Black Magick vol. 2: Awakening II
I was primed to enjoy the setup of “Portland Homicide Detective Who Is Also a Witch” as it was coming from the creative team of Greg Rucka and Nicole Scott. What I got with the first volume was something that ultimately felt a bit too conventional even with its supernatural trappings. It takes a while to get there but vol. 2 is ultimately an improvement on the first. After starting off with a flashback to show witch/detective Rowan Black’s coming-of-age ceremony and how it disrupted her life we jump back to the present day to see how she’s dealing with a new kind of awful. In addition to the growing friction Rowan has with her partner on their current assignment, she finds out that the witch-hunting organization known as Aira may be behind the craziness she and the members of her coven have been dealing with. Aira has its own agenda, though, and it doesn’t have anything to do with the creepy figures that have been hanging around town with their eyes on Rowan.

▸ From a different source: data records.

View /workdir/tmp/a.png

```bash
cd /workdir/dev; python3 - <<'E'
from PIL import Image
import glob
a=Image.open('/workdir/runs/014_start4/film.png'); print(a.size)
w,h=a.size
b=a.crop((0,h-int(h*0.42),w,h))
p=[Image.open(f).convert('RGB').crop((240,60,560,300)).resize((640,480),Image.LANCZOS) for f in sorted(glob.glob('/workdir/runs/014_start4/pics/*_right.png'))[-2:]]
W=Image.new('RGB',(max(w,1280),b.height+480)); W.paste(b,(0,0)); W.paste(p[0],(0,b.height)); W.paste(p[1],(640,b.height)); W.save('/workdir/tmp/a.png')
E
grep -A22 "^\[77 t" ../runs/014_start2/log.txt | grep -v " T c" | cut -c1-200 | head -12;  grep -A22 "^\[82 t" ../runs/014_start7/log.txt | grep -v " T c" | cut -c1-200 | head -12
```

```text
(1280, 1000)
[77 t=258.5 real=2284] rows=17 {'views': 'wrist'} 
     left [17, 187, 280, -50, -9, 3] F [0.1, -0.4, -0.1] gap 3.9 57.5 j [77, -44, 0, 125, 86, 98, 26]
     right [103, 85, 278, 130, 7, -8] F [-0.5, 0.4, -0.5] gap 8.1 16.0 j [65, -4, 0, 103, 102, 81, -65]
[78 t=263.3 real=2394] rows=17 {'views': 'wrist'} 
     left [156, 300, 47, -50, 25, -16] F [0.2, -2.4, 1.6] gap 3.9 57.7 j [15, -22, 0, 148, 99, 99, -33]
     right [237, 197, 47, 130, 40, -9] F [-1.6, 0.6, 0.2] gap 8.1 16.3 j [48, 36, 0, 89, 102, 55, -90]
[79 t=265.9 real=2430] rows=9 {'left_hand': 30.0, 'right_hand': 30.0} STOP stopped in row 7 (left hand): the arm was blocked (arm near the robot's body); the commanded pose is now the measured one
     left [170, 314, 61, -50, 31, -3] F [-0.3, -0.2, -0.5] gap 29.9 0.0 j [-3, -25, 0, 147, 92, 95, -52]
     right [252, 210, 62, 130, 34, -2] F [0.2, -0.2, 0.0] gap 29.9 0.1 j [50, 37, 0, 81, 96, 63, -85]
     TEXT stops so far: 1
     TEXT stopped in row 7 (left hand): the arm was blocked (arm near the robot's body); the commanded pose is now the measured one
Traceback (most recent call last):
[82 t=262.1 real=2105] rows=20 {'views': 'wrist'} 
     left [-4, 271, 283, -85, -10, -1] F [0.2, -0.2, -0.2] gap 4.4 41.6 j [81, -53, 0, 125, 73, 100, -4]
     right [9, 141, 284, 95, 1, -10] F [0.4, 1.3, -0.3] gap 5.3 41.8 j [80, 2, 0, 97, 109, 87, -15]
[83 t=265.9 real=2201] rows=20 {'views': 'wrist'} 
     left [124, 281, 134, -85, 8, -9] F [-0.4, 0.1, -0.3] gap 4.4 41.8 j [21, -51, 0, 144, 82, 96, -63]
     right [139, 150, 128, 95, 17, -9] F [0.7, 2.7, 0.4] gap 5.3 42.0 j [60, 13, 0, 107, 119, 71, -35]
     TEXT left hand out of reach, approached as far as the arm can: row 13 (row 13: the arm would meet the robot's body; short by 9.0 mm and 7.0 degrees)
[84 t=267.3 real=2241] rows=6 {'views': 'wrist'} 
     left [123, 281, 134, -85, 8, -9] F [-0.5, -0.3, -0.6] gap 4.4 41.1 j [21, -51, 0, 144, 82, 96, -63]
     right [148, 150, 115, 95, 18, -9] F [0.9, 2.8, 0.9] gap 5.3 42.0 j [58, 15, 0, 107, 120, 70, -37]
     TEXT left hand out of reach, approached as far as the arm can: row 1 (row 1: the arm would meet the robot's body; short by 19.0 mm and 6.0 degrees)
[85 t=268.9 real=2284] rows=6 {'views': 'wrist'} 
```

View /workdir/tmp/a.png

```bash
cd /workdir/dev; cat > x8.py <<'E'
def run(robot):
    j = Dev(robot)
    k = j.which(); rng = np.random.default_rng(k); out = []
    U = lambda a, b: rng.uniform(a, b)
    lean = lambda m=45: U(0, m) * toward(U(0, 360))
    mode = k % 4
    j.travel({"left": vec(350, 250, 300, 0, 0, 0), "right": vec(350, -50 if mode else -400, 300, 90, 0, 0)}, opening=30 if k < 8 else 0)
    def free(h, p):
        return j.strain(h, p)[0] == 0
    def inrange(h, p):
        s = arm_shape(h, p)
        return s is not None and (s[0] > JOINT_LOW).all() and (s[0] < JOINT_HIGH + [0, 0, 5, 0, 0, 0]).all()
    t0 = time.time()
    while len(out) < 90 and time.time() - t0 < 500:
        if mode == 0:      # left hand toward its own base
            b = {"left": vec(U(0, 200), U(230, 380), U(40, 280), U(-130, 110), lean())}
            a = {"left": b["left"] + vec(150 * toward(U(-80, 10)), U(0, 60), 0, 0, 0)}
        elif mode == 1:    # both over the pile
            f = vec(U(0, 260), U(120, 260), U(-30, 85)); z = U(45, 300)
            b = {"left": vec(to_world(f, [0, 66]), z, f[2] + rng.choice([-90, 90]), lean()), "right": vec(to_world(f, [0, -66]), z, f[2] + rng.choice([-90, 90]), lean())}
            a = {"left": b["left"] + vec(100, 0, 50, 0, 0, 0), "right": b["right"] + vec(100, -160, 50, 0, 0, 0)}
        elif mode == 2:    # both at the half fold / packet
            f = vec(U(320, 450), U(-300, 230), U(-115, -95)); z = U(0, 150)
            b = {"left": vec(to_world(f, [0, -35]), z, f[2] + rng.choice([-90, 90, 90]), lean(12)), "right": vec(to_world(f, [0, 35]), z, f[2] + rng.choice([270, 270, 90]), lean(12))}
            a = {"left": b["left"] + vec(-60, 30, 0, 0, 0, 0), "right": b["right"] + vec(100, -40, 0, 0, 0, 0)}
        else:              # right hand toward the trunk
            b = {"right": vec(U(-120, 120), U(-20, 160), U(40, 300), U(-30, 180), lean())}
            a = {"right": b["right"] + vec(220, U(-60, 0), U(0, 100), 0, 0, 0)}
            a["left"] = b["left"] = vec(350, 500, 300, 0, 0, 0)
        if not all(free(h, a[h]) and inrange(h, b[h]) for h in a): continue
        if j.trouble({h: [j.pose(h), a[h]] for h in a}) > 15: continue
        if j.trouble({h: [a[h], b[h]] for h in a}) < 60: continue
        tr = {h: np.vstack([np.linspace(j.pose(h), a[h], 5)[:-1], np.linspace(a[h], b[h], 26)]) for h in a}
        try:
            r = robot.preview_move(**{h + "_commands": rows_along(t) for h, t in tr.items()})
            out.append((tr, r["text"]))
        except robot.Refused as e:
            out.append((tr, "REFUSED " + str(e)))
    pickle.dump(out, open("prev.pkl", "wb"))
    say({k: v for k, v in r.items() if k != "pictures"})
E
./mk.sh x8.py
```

For much of the volume’s first half, “Black Magick” carries on as the first volume did. Rucka’s professionalism and Scott’s lovely inkwashed art made the experience a pleasant read, but not a particularly memorable one. Then at the halfway point Rowan shoots a running suspect in the middle of the street and Aira’s people make their move in a surprisingly subtle way and things start to get interesting. The fact that this coincides with the introduction of Rowan’s foul-mouthed black cat familiar is probably coincidence. My interest only increased once Aira’s pointman made his intentions clear and we find out just what the creepy people hanging around town are after. I was honestly invested enough in the goings-on that when I got to the last-page reveal of issue ten that I was relieved to find out that this volume collected the eleventh issue as well. (Yeah, I know that sounds silly but for some reason I thought that this volume only collected issues 6-10.) So while this series isn’t on par with its creators’ best work, I can at least see how it might find its way there after this volume.